Если он преодолеет это препятствие, лучшее, на что может надеяться — сложные отношения с этой женщиной. Где она всегда будет несчастна, а ему придётся держаться на расстоянии.
Томмазо посмотрел на красивого малыша на руках Эммы и заметил, как загорелись её глаза. Томмазо приревновал, но не признается в этом. Потому что он — мужик! Самый настоящий мужик, чёрт подери!
— Он прекрасен, Эмма, — сказал Томмазо. — Поздравляю!
— Хватит любезностей и подлизываний, Томми, — сказал Гай. — Я должен вернуться на встречу и…
В отчаянные времена…
— Ты не можешь уйти. Не раньше, чем выслушаешь меня, — уверенно заявил Томмазо. — Потому что Эмма права. Это очень важно.
Эмма предупреждающе сверкнула глазами.
— Даю тебе одну минуту, — сказал Гай.
Именно эту часть он боялся произнести вслух.
— Мне кажется, я… — он прикрыл рот рукой, наполовину бормоча, — нашёл свою па-пар…
— Ты нашёл пар? И кому до этого, блин, есть дело? — спросил Гай.
— Не пар. Пару, — сказал он неохотно.
Эмма взвизгнула, и ребёнок закричал.
— Ой. Прости, дорогой. Мамочке очень жаль. Ш-ш-ш-ш… — Она начала укачивать малыша. — Это так волнующе, — громко прошептала она.
— Ещё раз спрашиваю: кому до этого есть дело? — продолжил Гай.
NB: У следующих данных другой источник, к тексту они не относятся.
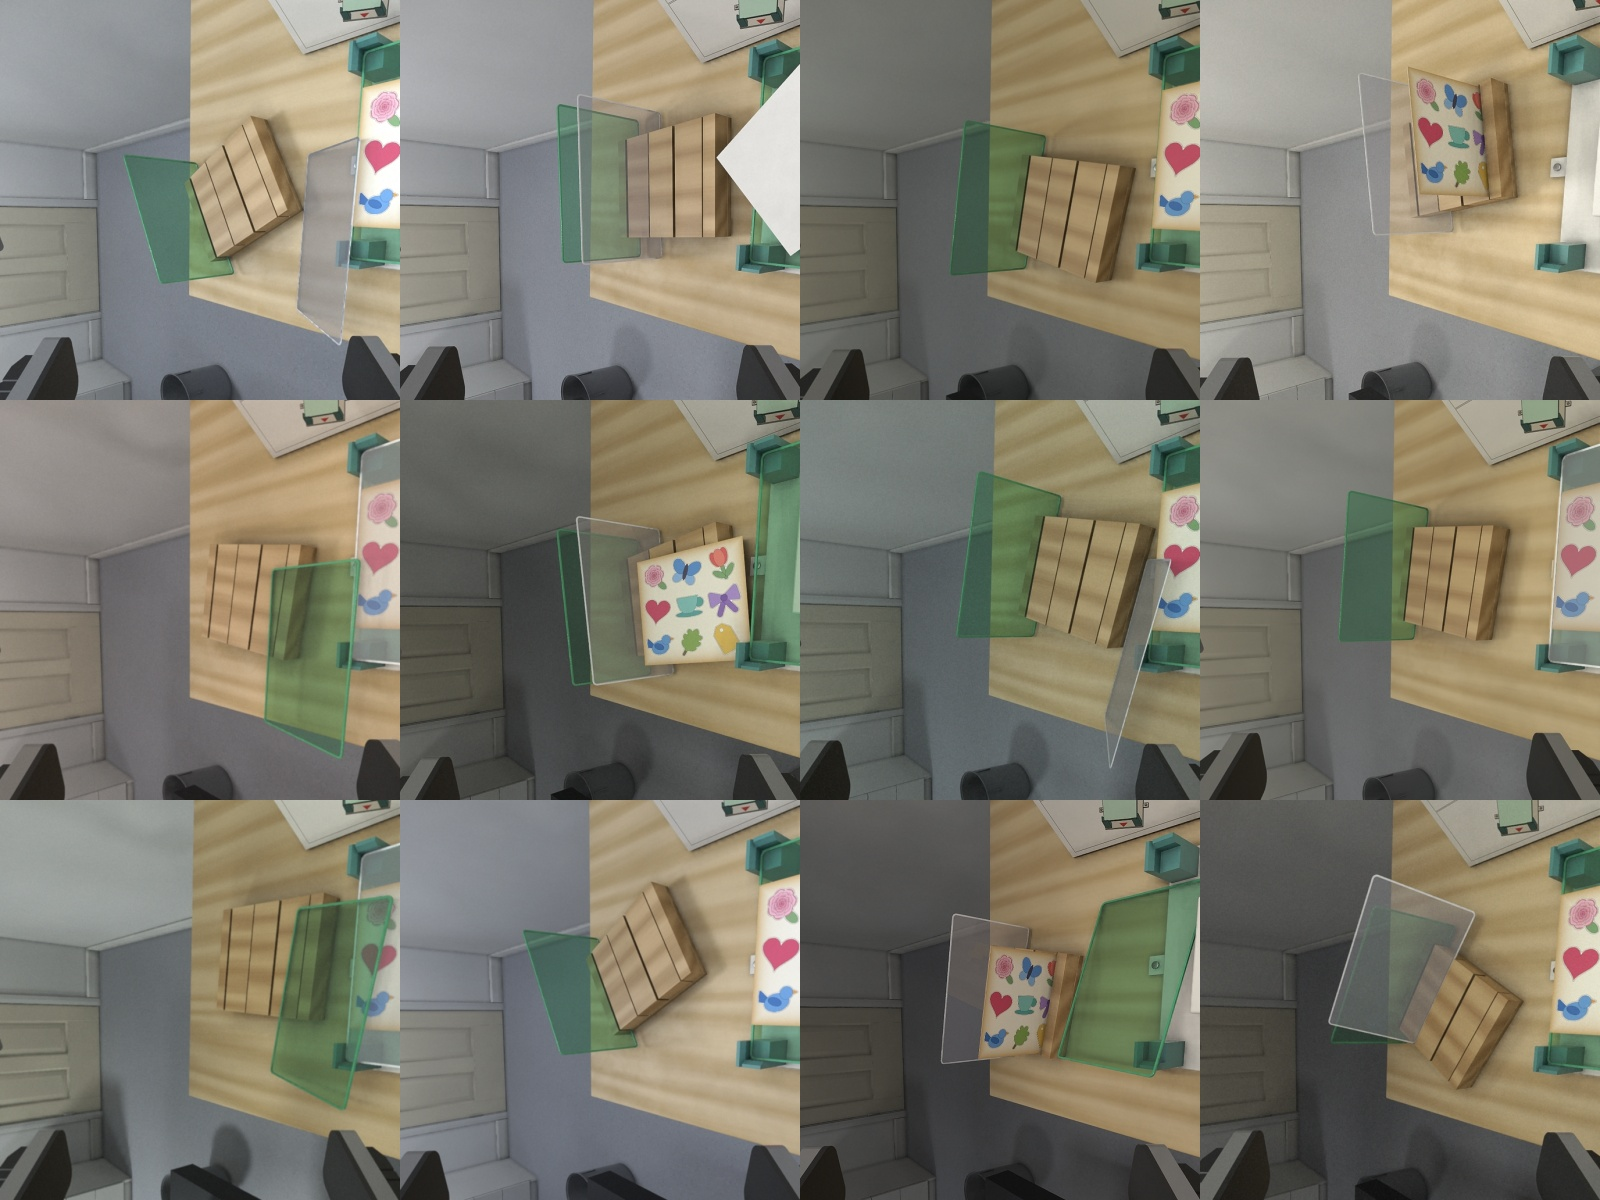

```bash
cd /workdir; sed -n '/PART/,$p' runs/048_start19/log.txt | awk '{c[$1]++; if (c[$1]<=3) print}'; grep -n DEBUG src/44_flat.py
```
Томмазо ненавидел разыгрывать эту карту, так же как ненавидел, что его единственный телефонный звонок из Сумасшедшего Подземелья Симил с Иррациональными Фетишами пришёлся на долю Эммы, но другого выбора не было.
Томмазо откашлялся.
— Когда боги исцелили меня и даровали бессмертие, именно ты, Гай, поручился за меня. — Потому что никто, включая его самого, не знал, действительно ли свет богов принесёт исцеление.
— Я сделал это только для того, чтобы осчастливить Эмму, — возразил Гай.
— Да. И я знаю, как сильно ты заботишься о ней, поэтому уверен, что не хочешь оставлять её.
— Оставлять её? — Гай усмехнулся. — С чего вдруг?
— Потому что ты поручился за меня. Если меня признают виновным в каких-то преступлениях, тебе тоже придётся понести наказание — кстати, это ваши дурацкие правила, а не мои.
Гая приоткрыл рот, а бирюзовые глаза Эммы расширились. Да, теперь она тоже бессмертна. Совсем как Томмазо. Или, по крайней мере, был. Теперь, когда его глаза потемнели, он не уверен, кто он именно.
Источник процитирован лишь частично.